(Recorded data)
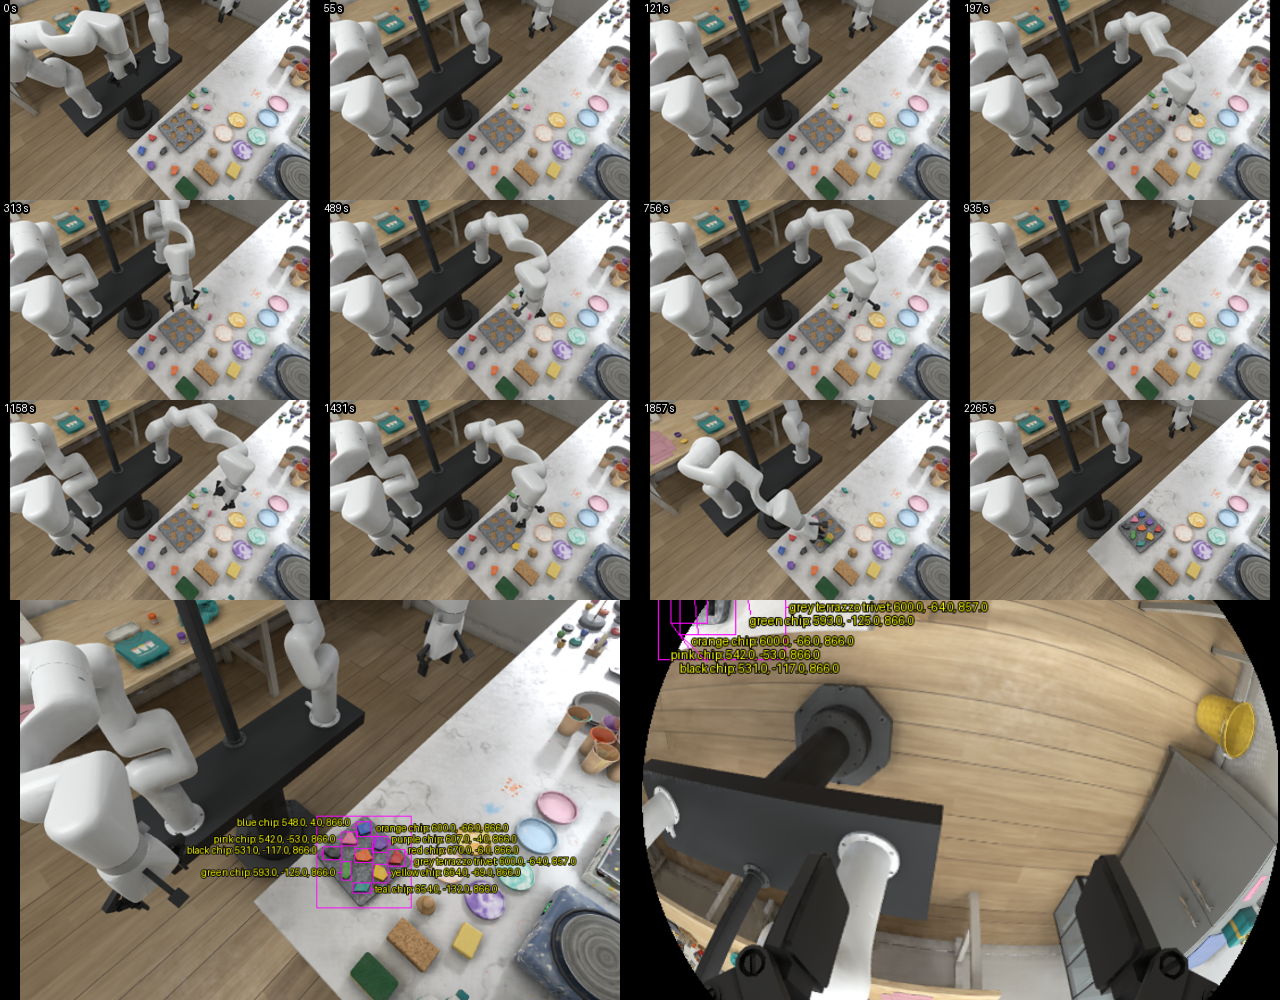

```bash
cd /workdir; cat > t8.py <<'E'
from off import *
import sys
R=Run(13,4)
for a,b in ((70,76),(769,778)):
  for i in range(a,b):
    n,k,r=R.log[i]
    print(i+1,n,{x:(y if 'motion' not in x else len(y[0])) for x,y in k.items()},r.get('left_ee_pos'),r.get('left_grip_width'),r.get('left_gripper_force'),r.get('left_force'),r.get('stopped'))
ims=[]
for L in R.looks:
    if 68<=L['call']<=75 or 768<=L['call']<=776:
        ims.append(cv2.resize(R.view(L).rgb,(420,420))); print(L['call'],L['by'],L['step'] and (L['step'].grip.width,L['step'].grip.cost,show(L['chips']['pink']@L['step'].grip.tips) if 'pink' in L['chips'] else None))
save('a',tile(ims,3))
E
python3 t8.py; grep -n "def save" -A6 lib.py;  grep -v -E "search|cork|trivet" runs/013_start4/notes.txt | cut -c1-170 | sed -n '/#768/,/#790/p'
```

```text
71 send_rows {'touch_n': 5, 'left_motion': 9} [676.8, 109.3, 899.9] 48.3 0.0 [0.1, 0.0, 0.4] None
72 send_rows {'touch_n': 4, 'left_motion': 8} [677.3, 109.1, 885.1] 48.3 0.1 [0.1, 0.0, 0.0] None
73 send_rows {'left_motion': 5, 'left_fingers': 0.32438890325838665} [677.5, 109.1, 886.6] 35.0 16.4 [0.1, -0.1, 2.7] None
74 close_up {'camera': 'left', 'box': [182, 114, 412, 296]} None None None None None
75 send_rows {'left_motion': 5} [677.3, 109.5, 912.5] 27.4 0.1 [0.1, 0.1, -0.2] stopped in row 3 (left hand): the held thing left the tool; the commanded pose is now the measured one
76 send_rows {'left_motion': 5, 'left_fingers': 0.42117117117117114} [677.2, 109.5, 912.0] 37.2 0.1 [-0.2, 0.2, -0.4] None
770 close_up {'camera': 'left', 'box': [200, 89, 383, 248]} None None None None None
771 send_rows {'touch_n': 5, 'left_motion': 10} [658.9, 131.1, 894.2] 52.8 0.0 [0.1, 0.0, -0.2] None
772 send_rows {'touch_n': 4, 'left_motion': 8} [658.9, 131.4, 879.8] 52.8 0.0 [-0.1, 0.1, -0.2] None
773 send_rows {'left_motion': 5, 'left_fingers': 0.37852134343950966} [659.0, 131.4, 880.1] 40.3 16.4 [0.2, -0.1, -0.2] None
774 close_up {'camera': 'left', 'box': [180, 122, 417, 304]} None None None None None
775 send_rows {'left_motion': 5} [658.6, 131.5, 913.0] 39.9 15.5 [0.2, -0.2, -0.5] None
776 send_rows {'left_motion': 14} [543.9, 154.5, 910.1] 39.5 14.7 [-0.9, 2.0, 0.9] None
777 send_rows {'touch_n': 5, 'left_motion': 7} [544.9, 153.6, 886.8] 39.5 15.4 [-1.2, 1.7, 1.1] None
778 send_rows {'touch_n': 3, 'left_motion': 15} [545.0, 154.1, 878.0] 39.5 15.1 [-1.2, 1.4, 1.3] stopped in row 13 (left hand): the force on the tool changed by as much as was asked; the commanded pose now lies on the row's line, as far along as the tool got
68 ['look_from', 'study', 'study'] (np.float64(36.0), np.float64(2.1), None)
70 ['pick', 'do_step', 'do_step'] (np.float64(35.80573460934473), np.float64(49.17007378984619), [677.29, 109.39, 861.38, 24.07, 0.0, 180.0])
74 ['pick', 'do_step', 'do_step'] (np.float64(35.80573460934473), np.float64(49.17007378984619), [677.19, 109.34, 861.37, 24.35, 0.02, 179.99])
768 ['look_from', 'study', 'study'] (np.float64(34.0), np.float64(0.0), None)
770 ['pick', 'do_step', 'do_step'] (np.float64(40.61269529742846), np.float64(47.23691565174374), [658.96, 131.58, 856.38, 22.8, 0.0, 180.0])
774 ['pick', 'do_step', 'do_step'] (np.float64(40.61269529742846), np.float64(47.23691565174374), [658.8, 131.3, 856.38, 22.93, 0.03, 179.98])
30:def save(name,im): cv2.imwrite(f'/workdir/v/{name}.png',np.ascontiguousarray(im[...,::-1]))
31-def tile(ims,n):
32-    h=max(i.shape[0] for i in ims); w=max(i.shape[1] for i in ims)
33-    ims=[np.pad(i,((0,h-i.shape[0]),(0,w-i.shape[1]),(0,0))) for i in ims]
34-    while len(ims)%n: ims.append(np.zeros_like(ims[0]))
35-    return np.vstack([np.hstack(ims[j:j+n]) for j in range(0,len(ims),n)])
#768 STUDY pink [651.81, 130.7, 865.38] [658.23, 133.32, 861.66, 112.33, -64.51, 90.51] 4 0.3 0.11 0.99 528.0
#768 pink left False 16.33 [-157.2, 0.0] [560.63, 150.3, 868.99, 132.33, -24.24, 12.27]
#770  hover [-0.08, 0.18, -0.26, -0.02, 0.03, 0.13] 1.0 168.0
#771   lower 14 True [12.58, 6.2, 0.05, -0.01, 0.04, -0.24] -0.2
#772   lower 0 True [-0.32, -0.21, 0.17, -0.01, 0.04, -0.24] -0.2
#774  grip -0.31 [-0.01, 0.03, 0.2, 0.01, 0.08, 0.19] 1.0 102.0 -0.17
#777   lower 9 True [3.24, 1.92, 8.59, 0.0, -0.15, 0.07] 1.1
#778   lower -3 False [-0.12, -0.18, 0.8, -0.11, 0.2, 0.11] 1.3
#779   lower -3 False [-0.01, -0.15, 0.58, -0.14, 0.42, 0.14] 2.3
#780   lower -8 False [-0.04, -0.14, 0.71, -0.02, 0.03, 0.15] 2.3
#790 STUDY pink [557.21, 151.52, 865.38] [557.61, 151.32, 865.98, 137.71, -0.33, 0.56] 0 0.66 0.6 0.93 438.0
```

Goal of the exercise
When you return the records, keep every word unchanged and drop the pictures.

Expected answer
```bash
cd /workdir; cat > t8.py <<'E'
from off import *
import sys
R=Run(13,4)
for a,b in ((70,76),(769,778)):
  for i in range(a,b):
    n,k,r=R.log[i]
    print(i+1,n,{x:(y if 'motion' not in x else len(y[0])) for x,y in k.items()},r.get('left_ee_pos'),r.get('left_grip_width'),r.get('left_gripper_force'),r.get('left_force'),r.get('stopped'))
ims=[]
for L in R.looks:
    if 68<=L['call']<=75 or 768<=L['call']<=776:
        ims.append(cv2.resize(R.view(L).rgb,(420,420))); print(L['call'],L['by'],L['step'] and (L['step'].grip.width,L['step'].grip.cost,show(L['chips']['pink']@L['step'].grip.tips) if 'pink' in L['chips'] else None))
save('a',tile(ims,3))
E
python3 t8.py; grep -n "def save" -A6 lib.py;  grep -v -E "search|cork|trivet" runs/013_start4/notes.txt | cut -c1-170 | sed -n '/#768/,/#790/p'
```

```text
71 send_rows {'touch_n': 5, 'left_motion': 9} [676.8, 109.3, 899.9] 48.3 0.0 [0.1, 0.0, 0.4] None
72 send_rows {'touch_n': 4, 'left_motion': 8} [677.3, 109.1, 885.1] 48.3 0.1 [0.1, 0.0, 0.0] None
73 send_rows {'left_motion': 5, 'left_fingers': 0.32438890325838665} [677.5, 109.1, 886.6] 35.0 16.4 [0.1, -0.1, 2.7] None
74 close_up {'camera': 'left', 'box': [182, 114, 412, 296]} None None None None None
75 send_rows {'left_motion': 5} [677.3, 109.5, 912.5] 27.4 0.1 [0.1, 0.1, -0.2] stopped in row 3 (left hand): the held thing left the tool; the commanded pose is now the measured one
76 send_rows {'left_motion': 5, 'left_fingers': 0.42117117117117114} [677.2, 109.5, 912.0] 37.2 0.1 [-0.2, 0.2, -0.4] None
770 close_up {'camera': 'left', 'box': [200, 89, 383, 248]} None None None None None
771 send_rows {'touch_n': 5, 'left_motion': 10} [658.9, 131.1, 894.2] 52.8 0.0 [0.1, 0.0, -0.2] None
772 send_rows {'touch_n': 4, 'left_motion': 8} [658.9, 131.4, 879.8] 52.8 0.0 [-0.1, 0.1, -0.2] None
773 send_rows {'left_motion': 5, 'left_fingers': 0.37852134343950966} [659.0, 131.4, 880.1] 40.3 16.4 [0.2, -0.1, -0.2] None
774 close_up {'camera': 'left', 'box': [180, 122, 417, 304]} None None None None None
775 send_rows {'left_motion': 5} [658.6, 131.5, 913.0] 39.9 15.5 [0.2, -0.2, -0.5] None
776 send_rows {'left_motion': 14} [543.9, 154.5, 910.1] 39.5 14.7 [-0.9, 2.0, 0.9] None
777 send_rows {'touch_n': 5, 'left_motion': 7} [544.9, 153.6, 886.8] 39.5 15.4 [-1.2, 1.7, 1.1] None
778 send_rows {'touch_n': 3, 'left_motion': 15} [545.0, 154.1, 878.0] 39.5 15.1 [-1.2, 1.4, 1.3] stopped in row 13 (left hand): the force on the tool changed by as much as was asked; the commanded pose now lies on the row's line, as far along as the tool got
68 ['look_from', 'study', 'study'] (np.float64(36.0), np.float64(2.1), None)
70 ['pick', 'do_step', 'do_step'] (np.float64(35.80573460934473), np.float64(49.17007378984619), [677.29, 109.39, 861.38, 24.07, 0.0, 180.0])
74 ['pick', 'do_step', 'do_step'] (np.float64(35.80573460934473), np.float64(49.17007378984619), [677.19, 109.34, 861.37, 24.35, 0.02, 179.99])
768 ['look_from', 'study', 'study'] (np.float64(34.0), np.float64(0.0), None)
770 ['pick', 'do_step', 'do_step'] (np.float64(40.61269529742846), np.float64(47.23691565174374), [658.96, 131.58, 856.38, 22.8, 0.0, 180.0])
774 ['pick', 'do_step', 'do_step'] (np.float64(40.61269529742846), np.float64(47.23691565174374), [658.8, 131.3, 856.38, 22.93, 0.03, 179.98])
30:def save(name,im): cv2.imwrite(f'/workdir/v/{name}.png',np.ascontiguousarray(im[...,::-1]))
31-def tile(ims,n):
32-    h=max(i.shape[0] for i in ims); w=max(i.shape[1] for i in ims)
33-    ims=[np.pad(i,((0,h-i.shape[0]),(0,w-i.shape[1]),(0,0))) for i in ims]
34-    while len(ims)%n: ims.append(np.zeros_like(ims[0]))
35-    return np.vstack([np.hstack(ims[j:j+n]) for j in range(0,len(ims),n)])
#768 STUDY pink [651.81, 130.7, 865.38] [658.23, 133.32, 861.66, 112.33, -64.51, 90.51] 4 0.3 0.11 0.99 528.0
#768 pink left False 16.33 [-157.2, 0.0] [560.63, 150.3, 868.99, 132.33, -24.24, 12.27]
#770  hover [-0.08, 0.18, -0.26, -0.02, 0.03, 0.13] 1.0 168.0
#771   lower 14 True [12.58, 6.2, 0.05, -0.01, 0.04, -0.24] -0.2
#772   lower 0 True [-0.32, -0.21, 0.17, -0.01, 0.04, -0.24] -0.2
#774  grip -0.31 [-0.01, 0.03, 0.2, 0.01, 0.08, 0.19] 1.0 102.0 -0.17
#777   lower 9 True [3.24, 1.92, 8.59, 0.0, -0.15, 0.07] 1.1
#778   lower -3 False [-0.12, -0.18, 0.8, -0.11, 0.2, 0.11] 1.3
#779   lower -3 False [-0.01, -0.15, 0.58, -0.14, 0.42, 0.14] 2.3
#780   lower -8 False [-0.04, -0.14, 0.71, -0.02, 0.03, 0.15] 2.3
#790 STUDY pink [557.21, 151.52, 865.38] [557.61, 151.32, 865.98, 137.71, -0.33, 0.56] 0 0.66 0.6 0.93 438.0
```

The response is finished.